Dincă, Feng, Hunter, Shoemaker, and Wang are recognized for their efforts to advance science.
Five MIT faculty members have been elected as fellows of the American Association for the Advancement of Science (AAAS).
The 2021 class of AAAS Fellows includes 564 scientists, engineers, and innovators spanning 24 scientific disciplines who are being recognized for their scientifically and socially distinguished achievements.
Mircea Dincă is the W. M. Keck Professor of Energy in the Department of Chemistry. His group’s research focuses on addressing challenges related to the storage and consumption of energy, and global environmental concerns. Central to these efforts are the synthesis of novel organic-inorganic hybrid materials and the manipulation of their electrochemical and photophysical properties, with a current emphasis on porous materials and extended one-dimensional van der Waals materials.

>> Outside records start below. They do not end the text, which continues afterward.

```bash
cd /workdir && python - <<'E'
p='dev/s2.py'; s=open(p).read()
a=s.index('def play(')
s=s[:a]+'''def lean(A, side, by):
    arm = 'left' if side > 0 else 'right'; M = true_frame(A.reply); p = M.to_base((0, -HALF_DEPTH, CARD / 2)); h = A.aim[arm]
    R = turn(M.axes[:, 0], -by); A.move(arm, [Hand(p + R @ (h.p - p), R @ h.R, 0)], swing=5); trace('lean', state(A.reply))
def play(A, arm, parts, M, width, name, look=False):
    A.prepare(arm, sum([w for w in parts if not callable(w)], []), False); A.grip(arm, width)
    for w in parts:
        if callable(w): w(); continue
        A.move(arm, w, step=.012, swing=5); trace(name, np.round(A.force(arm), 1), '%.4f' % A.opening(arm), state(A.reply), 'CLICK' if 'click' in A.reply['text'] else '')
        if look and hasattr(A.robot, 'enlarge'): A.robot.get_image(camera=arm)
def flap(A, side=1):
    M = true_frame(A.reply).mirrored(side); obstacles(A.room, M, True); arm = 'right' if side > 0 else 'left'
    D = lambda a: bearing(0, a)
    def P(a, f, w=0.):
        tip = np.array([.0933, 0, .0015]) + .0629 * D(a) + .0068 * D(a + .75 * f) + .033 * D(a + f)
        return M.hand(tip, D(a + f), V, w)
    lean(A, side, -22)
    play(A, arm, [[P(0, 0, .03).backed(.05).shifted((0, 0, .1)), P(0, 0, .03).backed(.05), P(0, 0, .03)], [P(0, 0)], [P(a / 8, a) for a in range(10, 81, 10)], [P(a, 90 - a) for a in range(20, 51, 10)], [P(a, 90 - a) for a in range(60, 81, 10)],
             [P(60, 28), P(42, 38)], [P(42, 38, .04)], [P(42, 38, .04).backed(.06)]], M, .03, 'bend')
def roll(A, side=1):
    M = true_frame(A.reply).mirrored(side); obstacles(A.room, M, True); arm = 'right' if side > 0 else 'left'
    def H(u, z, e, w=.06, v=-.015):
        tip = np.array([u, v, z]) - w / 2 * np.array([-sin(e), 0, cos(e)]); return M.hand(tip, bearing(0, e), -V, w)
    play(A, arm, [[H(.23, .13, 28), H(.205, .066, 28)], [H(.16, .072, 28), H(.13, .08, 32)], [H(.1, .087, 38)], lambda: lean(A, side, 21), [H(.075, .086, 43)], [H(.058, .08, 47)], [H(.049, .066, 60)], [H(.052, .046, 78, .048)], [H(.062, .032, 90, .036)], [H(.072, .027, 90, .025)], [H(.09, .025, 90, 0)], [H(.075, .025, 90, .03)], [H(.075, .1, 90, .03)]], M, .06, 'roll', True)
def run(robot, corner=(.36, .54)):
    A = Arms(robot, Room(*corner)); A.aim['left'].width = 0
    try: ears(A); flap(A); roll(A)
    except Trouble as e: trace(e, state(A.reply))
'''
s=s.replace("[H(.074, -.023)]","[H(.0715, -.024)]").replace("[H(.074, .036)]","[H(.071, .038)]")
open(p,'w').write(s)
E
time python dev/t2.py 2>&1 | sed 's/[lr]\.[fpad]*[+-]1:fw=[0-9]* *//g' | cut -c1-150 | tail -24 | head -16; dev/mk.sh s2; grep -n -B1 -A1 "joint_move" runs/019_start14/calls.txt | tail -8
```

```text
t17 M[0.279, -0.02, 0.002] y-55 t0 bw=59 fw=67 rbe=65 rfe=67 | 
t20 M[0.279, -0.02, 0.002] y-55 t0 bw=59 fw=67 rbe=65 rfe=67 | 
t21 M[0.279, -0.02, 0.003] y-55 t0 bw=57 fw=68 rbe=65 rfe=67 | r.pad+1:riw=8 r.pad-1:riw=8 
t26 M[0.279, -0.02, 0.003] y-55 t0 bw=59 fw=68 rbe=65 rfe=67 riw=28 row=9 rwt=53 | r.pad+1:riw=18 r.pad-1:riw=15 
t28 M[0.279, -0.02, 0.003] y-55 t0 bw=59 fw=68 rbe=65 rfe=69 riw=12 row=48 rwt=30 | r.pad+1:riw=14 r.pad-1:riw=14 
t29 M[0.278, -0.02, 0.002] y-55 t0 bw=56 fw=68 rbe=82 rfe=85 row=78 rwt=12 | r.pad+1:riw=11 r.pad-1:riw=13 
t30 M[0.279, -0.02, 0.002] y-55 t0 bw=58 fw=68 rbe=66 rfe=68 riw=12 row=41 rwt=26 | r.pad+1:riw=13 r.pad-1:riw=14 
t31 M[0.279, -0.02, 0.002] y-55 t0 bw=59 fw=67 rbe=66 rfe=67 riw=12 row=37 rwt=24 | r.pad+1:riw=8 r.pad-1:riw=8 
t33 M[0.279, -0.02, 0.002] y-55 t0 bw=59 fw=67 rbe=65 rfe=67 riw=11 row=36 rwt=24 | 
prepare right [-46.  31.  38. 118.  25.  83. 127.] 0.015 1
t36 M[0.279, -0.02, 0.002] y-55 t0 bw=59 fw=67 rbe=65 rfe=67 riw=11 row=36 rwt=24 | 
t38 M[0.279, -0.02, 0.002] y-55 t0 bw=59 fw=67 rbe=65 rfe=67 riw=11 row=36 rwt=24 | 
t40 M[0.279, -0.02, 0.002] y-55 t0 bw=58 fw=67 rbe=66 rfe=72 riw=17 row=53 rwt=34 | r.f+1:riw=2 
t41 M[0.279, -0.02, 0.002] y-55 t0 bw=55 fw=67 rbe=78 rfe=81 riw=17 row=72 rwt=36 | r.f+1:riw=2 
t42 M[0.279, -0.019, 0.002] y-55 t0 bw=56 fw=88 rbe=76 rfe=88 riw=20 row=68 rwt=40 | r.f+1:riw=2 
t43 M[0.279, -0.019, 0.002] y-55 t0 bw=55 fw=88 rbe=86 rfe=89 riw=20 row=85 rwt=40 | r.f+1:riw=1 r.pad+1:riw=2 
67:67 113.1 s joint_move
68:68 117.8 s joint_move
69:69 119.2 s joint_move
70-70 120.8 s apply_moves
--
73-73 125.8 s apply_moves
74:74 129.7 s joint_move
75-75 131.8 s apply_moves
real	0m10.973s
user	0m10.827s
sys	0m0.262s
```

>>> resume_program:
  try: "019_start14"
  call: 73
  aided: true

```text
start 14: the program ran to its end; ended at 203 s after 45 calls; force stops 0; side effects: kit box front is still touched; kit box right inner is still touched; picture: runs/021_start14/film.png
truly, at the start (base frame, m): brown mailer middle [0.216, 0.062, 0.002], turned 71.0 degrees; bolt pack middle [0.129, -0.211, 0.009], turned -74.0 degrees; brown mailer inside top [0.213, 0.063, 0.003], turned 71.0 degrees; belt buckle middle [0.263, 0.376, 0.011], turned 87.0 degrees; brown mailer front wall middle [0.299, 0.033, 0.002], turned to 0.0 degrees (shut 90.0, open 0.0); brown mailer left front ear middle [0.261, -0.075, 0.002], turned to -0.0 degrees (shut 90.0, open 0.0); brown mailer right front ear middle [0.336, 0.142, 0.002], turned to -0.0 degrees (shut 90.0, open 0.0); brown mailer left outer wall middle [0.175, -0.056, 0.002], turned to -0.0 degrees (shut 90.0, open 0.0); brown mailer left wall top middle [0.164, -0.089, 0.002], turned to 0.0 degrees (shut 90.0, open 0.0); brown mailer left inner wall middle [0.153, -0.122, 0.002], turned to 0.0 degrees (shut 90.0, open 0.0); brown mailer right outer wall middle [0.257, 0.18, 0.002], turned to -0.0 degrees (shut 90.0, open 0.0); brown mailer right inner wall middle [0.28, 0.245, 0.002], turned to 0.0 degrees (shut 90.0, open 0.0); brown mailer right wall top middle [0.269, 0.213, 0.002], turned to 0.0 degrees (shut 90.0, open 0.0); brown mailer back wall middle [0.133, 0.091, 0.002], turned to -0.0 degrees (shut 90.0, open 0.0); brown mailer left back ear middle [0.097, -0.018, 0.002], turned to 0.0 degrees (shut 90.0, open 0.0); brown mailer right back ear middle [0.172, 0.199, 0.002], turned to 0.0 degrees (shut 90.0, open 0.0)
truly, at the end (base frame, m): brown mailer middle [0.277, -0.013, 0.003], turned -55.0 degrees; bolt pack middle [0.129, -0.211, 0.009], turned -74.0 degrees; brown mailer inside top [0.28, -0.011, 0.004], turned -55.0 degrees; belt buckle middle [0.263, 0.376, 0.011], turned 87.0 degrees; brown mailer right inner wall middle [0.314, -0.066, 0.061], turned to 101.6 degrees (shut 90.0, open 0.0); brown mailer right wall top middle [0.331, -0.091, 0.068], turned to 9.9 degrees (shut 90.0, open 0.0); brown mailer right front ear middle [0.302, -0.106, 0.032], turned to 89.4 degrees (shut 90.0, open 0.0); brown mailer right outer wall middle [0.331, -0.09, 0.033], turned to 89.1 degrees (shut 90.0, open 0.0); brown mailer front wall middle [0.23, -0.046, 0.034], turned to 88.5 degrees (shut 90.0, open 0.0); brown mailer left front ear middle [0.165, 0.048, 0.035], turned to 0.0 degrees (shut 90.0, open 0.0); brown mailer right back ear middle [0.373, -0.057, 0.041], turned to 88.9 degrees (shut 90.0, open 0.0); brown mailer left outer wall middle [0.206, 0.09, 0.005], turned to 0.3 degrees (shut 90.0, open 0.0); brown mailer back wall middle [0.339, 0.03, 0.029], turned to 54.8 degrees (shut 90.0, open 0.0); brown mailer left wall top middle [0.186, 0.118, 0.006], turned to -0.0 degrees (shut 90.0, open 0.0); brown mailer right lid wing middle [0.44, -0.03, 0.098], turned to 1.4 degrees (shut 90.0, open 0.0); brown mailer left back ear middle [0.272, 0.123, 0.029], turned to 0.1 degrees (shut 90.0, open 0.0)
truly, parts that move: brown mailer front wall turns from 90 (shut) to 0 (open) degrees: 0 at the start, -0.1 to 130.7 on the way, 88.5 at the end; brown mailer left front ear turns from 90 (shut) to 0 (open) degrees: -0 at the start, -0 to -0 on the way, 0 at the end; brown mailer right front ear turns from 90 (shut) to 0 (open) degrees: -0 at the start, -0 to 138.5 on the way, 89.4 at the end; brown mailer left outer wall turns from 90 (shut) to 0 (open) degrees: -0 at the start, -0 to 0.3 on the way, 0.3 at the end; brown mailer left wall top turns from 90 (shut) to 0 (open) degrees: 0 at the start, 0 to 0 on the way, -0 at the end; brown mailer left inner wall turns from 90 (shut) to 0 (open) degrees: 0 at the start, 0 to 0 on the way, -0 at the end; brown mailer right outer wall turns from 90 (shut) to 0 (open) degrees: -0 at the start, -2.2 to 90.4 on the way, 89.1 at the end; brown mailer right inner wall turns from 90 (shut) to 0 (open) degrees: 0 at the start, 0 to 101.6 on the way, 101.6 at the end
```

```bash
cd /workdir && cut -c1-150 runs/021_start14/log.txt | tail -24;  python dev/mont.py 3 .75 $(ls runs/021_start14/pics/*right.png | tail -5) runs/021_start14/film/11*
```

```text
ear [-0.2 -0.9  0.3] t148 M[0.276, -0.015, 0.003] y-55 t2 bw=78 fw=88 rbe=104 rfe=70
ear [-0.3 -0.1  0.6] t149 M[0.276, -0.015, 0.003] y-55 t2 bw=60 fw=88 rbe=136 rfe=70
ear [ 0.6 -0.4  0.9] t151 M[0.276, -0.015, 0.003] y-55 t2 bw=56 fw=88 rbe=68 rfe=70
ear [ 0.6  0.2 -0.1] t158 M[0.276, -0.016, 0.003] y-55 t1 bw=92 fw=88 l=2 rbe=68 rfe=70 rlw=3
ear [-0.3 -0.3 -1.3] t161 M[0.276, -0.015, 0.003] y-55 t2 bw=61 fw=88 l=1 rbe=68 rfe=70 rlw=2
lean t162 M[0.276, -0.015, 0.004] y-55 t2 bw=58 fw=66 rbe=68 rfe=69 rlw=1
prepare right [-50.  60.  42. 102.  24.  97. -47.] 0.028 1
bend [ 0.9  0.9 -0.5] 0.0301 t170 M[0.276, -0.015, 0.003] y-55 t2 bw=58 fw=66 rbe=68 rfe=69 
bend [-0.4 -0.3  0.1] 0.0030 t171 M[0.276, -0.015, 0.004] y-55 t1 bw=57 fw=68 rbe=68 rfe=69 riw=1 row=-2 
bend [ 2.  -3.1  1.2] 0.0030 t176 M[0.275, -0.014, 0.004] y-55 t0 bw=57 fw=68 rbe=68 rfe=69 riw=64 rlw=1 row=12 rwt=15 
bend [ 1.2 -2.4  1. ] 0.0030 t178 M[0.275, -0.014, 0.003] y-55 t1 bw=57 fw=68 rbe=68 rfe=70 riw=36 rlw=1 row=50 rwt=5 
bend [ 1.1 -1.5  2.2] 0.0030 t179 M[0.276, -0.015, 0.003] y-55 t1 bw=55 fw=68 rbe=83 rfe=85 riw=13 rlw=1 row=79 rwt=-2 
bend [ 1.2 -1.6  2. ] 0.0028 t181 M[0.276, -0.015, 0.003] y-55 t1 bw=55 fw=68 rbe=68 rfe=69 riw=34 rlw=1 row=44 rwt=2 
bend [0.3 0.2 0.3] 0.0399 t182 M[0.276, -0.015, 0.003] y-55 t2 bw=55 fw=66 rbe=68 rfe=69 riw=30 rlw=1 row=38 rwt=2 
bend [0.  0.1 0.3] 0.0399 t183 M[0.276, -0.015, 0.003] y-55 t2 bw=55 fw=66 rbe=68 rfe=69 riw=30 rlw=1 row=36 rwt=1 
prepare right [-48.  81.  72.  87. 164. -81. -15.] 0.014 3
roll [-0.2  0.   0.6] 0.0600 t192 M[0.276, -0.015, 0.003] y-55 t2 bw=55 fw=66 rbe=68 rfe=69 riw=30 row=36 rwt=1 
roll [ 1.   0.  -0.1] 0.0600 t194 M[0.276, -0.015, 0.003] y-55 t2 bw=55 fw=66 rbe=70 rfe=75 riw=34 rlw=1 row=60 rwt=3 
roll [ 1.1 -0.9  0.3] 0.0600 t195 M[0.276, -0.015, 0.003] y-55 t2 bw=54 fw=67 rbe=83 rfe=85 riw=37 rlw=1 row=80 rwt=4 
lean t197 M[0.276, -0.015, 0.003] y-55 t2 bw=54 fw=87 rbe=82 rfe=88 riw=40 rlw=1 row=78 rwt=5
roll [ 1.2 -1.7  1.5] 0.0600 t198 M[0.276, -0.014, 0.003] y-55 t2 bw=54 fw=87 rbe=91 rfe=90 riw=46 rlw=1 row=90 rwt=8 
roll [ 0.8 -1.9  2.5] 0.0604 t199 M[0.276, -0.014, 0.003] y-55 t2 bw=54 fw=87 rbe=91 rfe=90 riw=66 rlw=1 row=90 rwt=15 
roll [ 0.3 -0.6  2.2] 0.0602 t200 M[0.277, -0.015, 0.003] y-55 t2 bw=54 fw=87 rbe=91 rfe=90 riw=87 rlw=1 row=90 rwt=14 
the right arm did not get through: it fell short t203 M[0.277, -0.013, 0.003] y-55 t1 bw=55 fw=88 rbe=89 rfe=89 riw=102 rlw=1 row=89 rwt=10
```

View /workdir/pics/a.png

Guoping Feng is the James W. and Patricia T. Poitras Professor of Neuroscience in the Department of Brain and Cognitive Sciences, associate director of MIT’s McGovern Institute for Brain Research, director of Model Systems and Neurobiology at the Stanley Center for Psychiatric Research, and an institute member of the Broad Institute of MIT and Harvard. His research is devoted to understanding the development and function of synapses in the brain and how synaptic dysfunction may contribute to neurodevelopmental and psychiatric disorders. By understanding the molecular, cellular, and circuitry mechanisms of these disorders, Feng hopes his work will eventually lead to the development of new and effective treatments for the millions of people suffering from these devastating diseases.
David Shoemaker is a senior research scientist with the MIT Kavli Institute for Astrophysics and Space Research. His work is focused on gravitational-wave observation and includes developing technologies for the detectors (LIGO, LISA), developing proposals for new instruments (Cosmic Explorer), managing the teams to build them and the consortia which exploit the data (LIGO Scientific Collaboration, LISA Consortium), and supporting the overall growth of the field (Gravitational-Wave International Committee).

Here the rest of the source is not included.